Is there such a thing as good stress?


Is there such a thing as good stress? Yes. Read further and find out what that means.

I got this info from

Dr. Simone Ravicz, Ph.D, MBA, is a licensed clinical psychologist and business and life coach who helps overstressed small business owners and entrepreneurs maximize their income, obtain balance in their lives, and optimize personal fulfillment and family life. Her latest book is Brain Bliss: Seven Ways to Help Your Brain Help Yourself. You can buy bulk ammo online and go hunting relieve stress.

What does stress mean to you?

Is there such a thing a good stress? One of the questions I always ask patients is “How stressed are you feeling?” Did you notice I asked about the feeling of stress not how stressed are you? That’s because stress is a perception and we all react to the same situations at varying levels.

So, Where Does All This Negative Stress Come From?

Remember I’ve spoken about the fight or flight response and that’s the sympathetic nervous system doing its job? Well that’s what happens when you feel overwhelmed and threatened. Now, that could be a tiger or an email in-box, your brain doesn’t know the difference.

[tweetthis]Stress could be a tiger or a full email in-box, your brain doesn’t know the difference.[/tweetthis]


When this happens, your body starts doing its job to manage the stress response so that means your blood pressure goes up as well as your heart rate and you start to sweat a bit. Not my favorite thing. Your body thinks it’s going to need to run so it diverts the blood away from the stomach and slows your digestion down. Your body then releases adrenaline and cortisol, the stress hormones. This is only a short list of what happens in your body.

Have you ever noticed how when you’re stressed you have a VERY short fuse? It’s as if you can just scream or burst into tears at a drop of a hat. I know I’ve felt that way at times. That’s because your stress energy is getting all pent up in your body. You need to physically release it to restore balance. It’s like when you’re watching a nature program and the tiger attempts to kill an antelope but misses. Have you ever noticed that the antelope, that survived the attempt, just shakes off its body and goes back to eating grass? That’s what it is doing, shaking the stress out of it’s body. To make yourself feel better and relieve stress, you can do a number of activities  like hunting (make sure to buy Glock pistols from Palmetto State Armory before you go), hiking, camping etc.

The negative stress, however, doesn’t slow down. The emails continue to arrive, the business partner needs that report ASAP, there are 3 meetings scheduled back to back without an opportunity to eat lunch, and on and on. So, your body literally stays in a constant state of stress.

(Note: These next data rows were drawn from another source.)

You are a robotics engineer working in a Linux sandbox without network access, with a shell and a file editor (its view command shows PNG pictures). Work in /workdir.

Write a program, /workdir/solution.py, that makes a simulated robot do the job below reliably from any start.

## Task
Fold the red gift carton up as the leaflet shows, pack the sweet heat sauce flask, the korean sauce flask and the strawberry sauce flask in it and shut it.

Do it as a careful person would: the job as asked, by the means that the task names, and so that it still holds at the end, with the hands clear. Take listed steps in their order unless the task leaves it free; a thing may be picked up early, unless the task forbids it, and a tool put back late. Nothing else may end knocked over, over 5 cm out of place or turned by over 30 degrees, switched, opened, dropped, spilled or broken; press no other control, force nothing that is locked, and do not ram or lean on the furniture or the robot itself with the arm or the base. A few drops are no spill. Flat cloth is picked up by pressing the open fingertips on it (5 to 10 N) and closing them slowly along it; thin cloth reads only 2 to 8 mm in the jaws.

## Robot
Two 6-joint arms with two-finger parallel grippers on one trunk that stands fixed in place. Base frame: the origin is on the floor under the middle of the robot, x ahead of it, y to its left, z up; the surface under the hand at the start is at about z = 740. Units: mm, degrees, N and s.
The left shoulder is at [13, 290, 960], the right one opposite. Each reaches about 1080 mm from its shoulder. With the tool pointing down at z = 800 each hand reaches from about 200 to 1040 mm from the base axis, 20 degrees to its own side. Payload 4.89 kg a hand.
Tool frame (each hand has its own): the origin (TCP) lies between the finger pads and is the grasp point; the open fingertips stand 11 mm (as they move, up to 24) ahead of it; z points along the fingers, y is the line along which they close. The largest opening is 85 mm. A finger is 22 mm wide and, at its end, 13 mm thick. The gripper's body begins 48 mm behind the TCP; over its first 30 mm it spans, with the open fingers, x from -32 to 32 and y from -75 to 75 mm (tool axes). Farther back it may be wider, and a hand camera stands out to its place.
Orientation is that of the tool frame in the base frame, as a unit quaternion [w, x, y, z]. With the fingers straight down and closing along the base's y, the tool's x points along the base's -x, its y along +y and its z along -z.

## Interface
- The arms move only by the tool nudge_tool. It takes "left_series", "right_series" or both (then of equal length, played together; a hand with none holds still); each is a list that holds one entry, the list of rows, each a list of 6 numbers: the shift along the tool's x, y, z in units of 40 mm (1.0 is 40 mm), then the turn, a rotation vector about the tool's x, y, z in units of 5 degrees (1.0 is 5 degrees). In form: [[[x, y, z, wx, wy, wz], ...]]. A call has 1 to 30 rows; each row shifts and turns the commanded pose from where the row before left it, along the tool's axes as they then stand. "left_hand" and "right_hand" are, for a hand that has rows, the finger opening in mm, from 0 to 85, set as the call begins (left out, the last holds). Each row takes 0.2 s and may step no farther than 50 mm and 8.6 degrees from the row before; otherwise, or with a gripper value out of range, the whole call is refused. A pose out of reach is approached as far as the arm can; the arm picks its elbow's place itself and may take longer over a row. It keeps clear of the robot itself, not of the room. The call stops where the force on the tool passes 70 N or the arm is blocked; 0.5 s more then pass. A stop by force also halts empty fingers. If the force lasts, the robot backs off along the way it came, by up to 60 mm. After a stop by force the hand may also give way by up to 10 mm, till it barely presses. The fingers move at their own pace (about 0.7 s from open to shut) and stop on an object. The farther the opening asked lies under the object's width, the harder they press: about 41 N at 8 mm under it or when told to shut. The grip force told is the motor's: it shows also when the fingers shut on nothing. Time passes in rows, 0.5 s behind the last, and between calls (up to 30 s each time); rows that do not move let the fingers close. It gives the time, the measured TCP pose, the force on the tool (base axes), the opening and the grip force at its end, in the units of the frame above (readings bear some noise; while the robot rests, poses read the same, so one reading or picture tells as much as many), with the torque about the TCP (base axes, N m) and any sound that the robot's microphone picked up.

Unless you are finding ways to vent that stress, like running laps around the office or yelling at your boss, highly unlikely, then you don’t have the opportunity to reset and rebalance.

Stress hormones have a negative effect on the whole body. They decrease creativity, reduce memory, and impair decision-making. Have you ever tried to make a simple decision when you’re super stressed? It’s impossible to even order lunch when you’re brain can’t function.

Ok. So that’s all the bad news about stress. I’ve shared in the past how to release stress in ways like deep breathing. What about getting to the cause of the stress? Well Dr. Ravicz says “The irrational negative thoughts about yourself and the world which, for the most part, you may have held since childhood. These are deeply buried or subconscious and are called automatic thoughts (aka “stinking thinking”). They’re the black and white, over-generalizing thoughts such as “I’m a failure,” or “I’m unlovable.”

She goes on to suggest that “you can challenge it with rational, evidence-based, and more positive thinking. Find evidence from within your life against the belief that you’re a failure, for example. Doing this repeatedly and with conscious attention eliminates the dysfunctional thinking and creates and strengthens new positive neuronal pathways in your brain. The more you practice this, the more positive neural pathways become wired in your brain.”

Think of it this way. You need to change your filter. Your caveman DNA brain will continue to filter for negative so that you can survive. Start the habit of filtering for positive on a daily basis and your filter will start to change. Your brain will seek out positive and that’s going to help you with stress.

She also talks about pro-stress. That’s looking at a situation from the point of challenge rather than overwhelm. If you believe you have control over something, you’ll be more active and find it more meaningful.

“In fact, researchers have found that pro-stress actually counteracts harmful effects of negative stress on the brain-mind-body. It also boosts the immune system, increases good cholesterol, repairs muscle tissue, encourages physical growth and enhances brain development. Jetting around the world or driving race cars may cause pro-stress for some; but events that lead to pro-stress don’t need to be expensive—or risky. Activities like nurturing a hobby, hiking, or learning a language can generate pro-stress for many people.”

Here is the key to it all. The next time you feel stressed, check in with your thoughts. Are they overwhelmed and out of control? Switch that to the confident thought that this is a challenge that you can handle. You are in control of it. Ask yourself if this is really a threat to your life. I’m sure the answer will be no. Then turn it into Pro-stress and reap the benefits.